MCD 2015年1-3月期 第1四半期決算
純利益: 1株当たり0.84ドル
前年同期: 1.21ドル
市場予想: 1.06ドル
売上高: 59.6億ドル
前年同期比: 11%減
市場予想: 59.6億ドル
1-3月期の全世界既存店売上高: 2.3%減少
市場予想: 1.8%減
さすがリーマン・ショック時でも鉄壁の株価だったマクドナルドの株価、今回のGreat fall of China(和名: 堀北真希ショック)でも安定してるね。
朝食メニューを終日提供するように変更されるそうです。
マクドナルドの朝マックは米国では人気なので地味な改善ではありますが良いニュースですね。

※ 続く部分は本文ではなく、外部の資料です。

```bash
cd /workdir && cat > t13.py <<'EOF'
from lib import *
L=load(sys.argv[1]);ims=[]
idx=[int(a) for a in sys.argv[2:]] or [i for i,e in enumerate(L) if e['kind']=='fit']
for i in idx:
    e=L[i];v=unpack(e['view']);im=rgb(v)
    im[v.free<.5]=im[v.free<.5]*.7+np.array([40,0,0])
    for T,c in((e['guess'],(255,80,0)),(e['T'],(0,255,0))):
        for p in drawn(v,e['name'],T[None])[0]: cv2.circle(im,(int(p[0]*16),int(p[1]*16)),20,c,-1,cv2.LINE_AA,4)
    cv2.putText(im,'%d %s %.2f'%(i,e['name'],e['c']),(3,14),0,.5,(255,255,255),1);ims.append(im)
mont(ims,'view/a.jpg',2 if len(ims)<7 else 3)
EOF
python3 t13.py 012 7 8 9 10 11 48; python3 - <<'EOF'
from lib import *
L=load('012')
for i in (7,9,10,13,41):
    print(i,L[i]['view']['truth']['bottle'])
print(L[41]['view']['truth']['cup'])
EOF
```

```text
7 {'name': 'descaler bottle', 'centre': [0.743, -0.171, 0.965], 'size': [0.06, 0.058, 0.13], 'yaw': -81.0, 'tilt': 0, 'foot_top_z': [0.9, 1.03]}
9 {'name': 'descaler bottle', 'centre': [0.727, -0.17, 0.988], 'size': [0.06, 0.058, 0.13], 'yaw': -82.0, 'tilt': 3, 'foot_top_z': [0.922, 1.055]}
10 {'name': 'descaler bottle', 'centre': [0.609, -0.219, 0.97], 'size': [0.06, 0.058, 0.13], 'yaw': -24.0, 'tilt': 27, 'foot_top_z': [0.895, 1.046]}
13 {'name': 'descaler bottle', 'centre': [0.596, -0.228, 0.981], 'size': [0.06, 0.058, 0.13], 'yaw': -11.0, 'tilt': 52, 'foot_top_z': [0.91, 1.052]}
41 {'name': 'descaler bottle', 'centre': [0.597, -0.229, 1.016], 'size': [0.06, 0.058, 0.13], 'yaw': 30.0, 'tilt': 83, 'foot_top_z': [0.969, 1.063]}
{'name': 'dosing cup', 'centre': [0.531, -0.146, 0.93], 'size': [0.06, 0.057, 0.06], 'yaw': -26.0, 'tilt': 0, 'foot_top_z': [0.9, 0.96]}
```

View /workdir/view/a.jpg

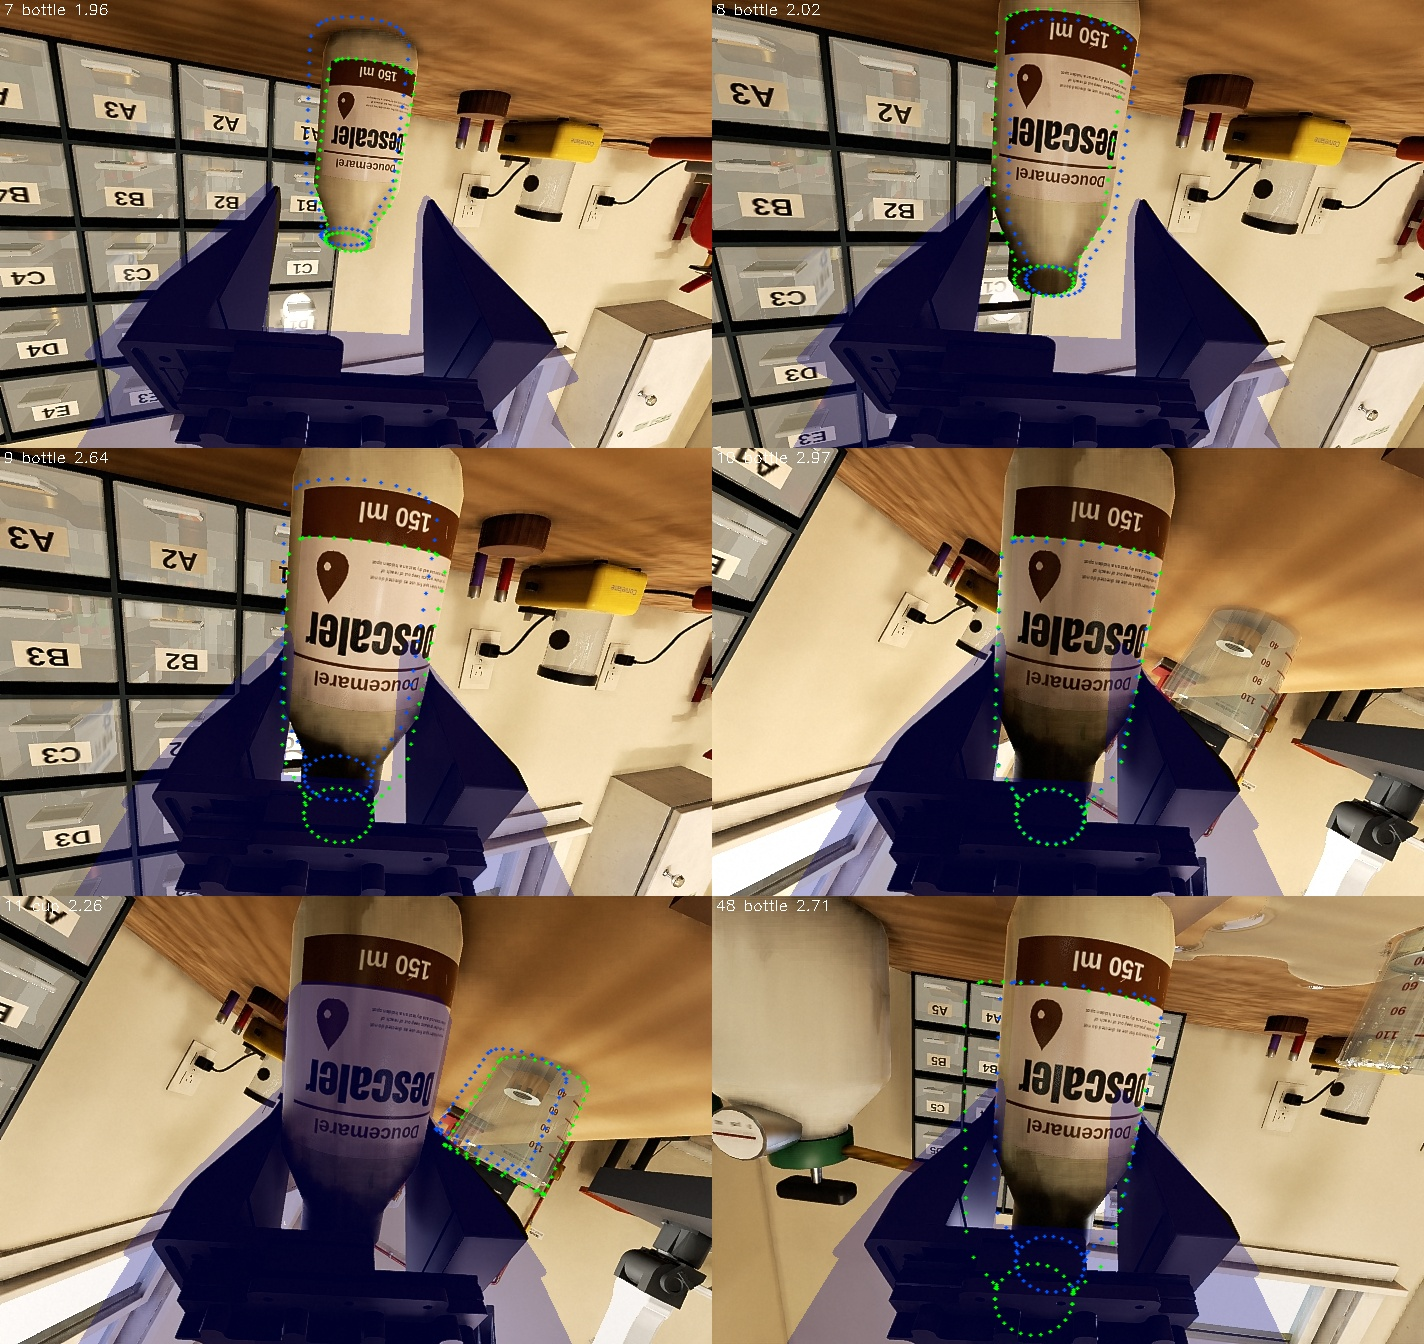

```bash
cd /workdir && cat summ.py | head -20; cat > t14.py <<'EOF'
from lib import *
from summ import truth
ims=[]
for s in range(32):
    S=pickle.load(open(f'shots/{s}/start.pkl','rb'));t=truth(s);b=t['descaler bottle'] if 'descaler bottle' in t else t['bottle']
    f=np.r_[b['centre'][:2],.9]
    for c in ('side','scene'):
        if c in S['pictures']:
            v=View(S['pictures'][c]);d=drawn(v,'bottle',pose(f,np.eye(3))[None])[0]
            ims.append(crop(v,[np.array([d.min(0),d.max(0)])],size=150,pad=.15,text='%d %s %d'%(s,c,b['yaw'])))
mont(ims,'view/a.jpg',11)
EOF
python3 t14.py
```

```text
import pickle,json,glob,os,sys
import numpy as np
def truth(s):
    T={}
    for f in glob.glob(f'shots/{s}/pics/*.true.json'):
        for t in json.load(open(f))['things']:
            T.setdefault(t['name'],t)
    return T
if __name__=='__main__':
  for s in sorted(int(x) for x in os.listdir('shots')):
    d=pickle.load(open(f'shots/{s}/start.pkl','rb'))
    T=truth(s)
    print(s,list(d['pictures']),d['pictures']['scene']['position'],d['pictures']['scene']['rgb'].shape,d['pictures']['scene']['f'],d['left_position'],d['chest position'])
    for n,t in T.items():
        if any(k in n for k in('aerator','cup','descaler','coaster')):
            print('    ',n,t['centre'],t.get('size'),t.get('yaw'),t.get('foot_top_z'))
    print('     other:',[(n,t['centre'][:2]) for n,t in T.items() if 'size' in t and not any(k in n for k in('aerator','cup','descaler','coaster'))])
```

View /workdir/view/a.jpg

うわ、マクドナルドのQ3決算いいな。EPSも売上高もかなり良い。
EPS $1.40 市場予想 $1.27
売上高 $6.615B (前年比+5.3%) 市場予想 $6.412B
朝メニューを終日提供のデメリットとしてマフィンが安いことを懸念する声もありますが、
利益率の高いポテトやドリンクの売上を高めるフロントエンドとして機能するのでトータルではプラスではないでしょうか?
米マクドナルド本社が保有する日本マクドナルド株をファンドや日本の商社などに売却打診していると日経の報道。
これによると最大約33%分を売却する方針らしく、もうアメリカに足ひっぱってると見限られたわけですなあ。
日本マクドナルドは優待株主が買い支えがすごいから本社もいい値段で売却できそうね。
マクドナルドは韓国でビール提供とのこと。
スタバも米国ではビール販売してる店舗もあるようだし、マックのポテトとあいそうだから来客増ポテンシャルはありそう。